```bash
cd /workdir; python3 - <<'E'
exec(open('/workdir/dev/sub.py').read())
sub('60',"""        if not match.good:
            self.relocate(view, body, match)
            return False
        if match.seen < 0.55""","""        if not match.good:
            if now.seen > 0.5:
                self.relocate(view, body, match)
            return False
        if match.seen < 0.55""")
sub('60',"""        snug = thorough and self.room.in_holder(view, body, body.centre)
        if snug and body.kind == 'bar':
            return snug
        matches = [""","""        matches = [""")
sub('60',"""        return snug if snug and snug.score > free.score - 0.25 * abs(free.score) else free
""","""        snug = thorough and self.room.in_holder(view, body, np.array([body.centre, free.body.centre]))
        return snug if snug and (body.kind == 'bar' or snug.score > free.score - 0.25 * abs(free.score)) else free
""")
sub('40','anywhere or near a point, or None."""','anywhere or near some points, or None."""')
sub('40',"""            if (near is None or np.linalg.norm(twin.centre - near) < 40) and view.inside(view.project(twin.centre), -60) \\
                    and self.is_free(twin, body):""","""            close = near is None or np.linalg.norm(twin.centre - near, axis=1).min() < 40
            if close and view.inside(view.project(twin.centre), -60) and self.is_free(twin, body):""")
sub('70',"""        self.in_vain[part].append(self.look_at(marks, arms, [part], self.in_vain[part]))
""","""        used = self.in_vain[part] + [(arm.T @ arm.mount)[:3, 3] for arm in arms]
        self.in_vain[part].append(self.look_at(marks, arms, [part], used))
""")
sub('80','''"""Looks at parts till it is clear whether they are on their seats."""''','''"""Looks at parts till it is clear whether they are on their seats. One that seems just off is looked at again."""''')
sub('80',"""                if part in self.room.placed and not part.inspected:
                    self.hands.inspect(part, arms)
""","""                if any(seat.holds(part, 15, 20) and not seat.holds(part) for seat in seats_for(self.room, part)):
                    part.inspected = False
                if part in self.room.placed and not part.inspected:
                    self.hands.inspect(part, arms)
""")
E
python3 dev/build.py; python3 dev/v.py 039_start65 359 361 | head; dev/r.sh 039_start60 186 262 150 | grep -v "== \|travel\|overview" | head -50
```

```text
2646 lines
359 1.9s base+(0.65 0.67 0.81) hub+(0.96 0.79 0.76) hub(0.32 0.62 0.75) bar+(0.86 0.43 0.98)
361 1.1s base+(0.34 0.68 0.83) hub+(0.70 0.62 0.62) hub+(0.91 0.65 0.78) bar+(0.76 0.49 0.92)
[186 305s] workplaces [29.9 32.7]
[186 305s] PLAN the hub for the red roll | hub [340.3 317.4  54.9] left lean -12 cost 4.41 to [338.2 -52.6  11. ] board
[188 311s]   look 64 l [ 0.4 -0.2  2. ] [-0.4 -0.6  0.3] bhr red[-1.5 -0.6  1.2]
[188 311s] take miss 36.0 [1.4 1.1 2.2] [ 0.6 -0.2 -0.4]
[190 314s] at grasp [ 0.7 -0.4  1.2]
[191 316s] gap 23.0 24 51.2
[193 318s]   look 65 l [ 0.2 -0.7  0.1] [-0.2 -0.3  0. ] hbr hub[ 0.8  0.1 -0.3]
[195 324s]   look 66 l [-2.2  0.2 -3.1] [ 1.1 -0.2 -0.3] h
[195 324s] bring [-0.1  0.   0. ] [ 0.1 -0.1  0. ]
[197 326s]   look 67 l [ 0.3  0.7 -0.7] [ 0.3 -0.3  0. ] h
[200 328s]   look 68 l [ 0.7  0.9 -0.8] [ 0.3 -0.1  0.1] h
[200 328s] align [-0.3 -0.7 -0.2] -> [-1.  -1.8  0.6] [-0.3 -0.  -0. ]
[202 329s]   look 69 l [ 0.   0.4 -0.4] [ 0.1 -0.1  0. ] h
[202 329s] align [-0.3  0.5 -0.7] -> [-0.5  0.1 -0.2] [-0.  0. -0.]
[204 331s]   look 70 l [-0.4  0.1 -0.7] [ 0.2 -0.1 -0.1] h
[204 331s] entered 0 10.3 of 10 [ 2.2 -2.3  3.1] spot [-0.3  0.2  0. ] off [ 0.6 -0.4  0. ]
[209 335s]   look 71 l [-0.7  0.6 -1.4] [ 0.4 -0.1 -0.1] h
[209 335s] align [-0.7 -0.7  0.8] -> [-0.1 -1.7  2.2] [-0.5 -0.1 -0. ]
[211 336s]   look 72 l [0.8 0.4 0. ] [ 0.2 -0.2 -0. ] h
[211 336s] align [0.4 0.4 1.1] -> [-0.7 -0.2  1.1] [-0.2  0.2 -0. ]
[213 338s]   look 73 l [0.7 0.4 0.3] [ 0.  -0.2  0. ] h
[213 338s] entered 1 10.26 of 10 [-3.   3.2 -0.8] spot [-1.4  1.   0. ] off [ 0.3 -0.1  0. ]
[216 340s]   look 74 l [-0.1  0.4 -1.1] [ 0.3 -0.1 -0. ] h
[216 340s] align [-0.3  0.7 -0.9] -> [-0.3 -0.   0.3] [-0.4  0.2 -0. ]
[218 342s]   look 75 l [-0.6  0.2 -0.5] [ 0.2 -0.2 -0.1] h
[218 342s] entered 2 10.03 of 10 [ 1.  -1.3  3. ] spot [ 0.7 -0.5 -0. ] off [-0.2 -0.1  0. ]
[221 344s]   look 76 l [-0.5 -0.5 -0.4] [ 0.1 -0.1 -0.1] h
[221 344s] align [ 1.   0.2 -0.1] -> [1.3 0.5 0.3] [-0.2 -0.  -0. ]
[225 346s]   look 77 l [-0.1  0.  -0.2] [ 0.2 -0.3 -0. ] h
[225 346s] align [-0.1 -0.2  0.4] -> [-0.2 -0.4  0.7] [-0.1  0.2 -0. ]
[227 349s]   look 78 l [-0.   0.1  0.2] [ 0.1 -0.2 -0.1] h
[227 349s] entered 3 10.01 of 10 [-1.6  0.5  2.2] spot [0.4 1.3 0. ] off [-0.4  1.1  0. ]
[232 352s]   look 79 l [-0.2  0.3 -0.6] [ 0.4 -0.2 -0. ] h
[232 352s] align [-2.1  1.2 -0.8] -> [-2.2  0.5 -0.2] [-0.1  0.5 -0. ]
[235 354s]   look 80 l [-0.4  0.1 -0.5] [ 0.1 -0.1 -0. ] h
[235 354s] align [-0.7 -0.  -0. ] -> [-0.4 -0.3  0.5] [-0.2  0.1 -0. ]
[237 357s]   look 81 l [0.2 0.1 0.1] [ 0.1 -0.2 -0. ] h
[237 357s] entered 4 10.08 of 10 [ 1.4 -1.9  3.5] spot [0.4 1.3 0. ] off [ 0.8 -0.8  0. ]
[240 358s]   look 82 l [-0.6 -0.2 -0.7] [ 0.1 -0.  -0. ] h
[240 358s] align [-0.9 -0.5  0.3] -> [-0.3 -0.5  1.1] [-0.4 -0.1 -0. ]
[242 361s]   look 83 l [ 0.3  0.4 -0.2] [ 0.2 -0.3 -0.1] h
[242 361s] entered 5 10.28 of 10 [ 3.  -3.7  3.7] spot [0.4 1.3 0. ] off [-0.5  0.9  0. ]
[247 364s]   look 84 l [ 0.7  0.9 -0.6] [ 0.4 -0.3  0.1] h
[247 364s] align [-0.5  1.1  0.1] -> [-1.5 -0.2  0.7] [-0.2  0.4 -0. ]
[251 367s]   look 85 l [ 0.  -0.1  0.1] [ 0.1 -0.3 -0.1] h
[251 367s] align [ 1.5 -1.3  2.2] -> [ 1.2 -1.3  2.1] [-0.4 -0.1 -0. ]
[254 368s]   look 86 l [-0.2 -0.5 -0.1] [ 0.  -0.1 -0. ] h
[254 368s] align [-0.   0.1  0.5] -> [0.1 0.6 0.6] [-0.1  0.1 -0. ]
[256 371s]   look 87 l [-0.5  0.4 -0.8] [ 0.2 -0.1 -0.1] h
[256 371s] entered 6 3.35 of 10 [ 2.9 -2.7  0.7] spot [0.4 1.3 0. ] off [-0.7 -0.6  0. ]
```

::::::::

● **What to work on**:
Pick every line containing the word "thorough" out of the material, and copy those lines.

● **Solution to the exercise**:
sub('60',"""        snug = thorough and self.room.in_holder(view, body, body.centre)
""","""        snug = thorough and self.room.in_holder(view, body, np.array([body.centre, free.body.centre]))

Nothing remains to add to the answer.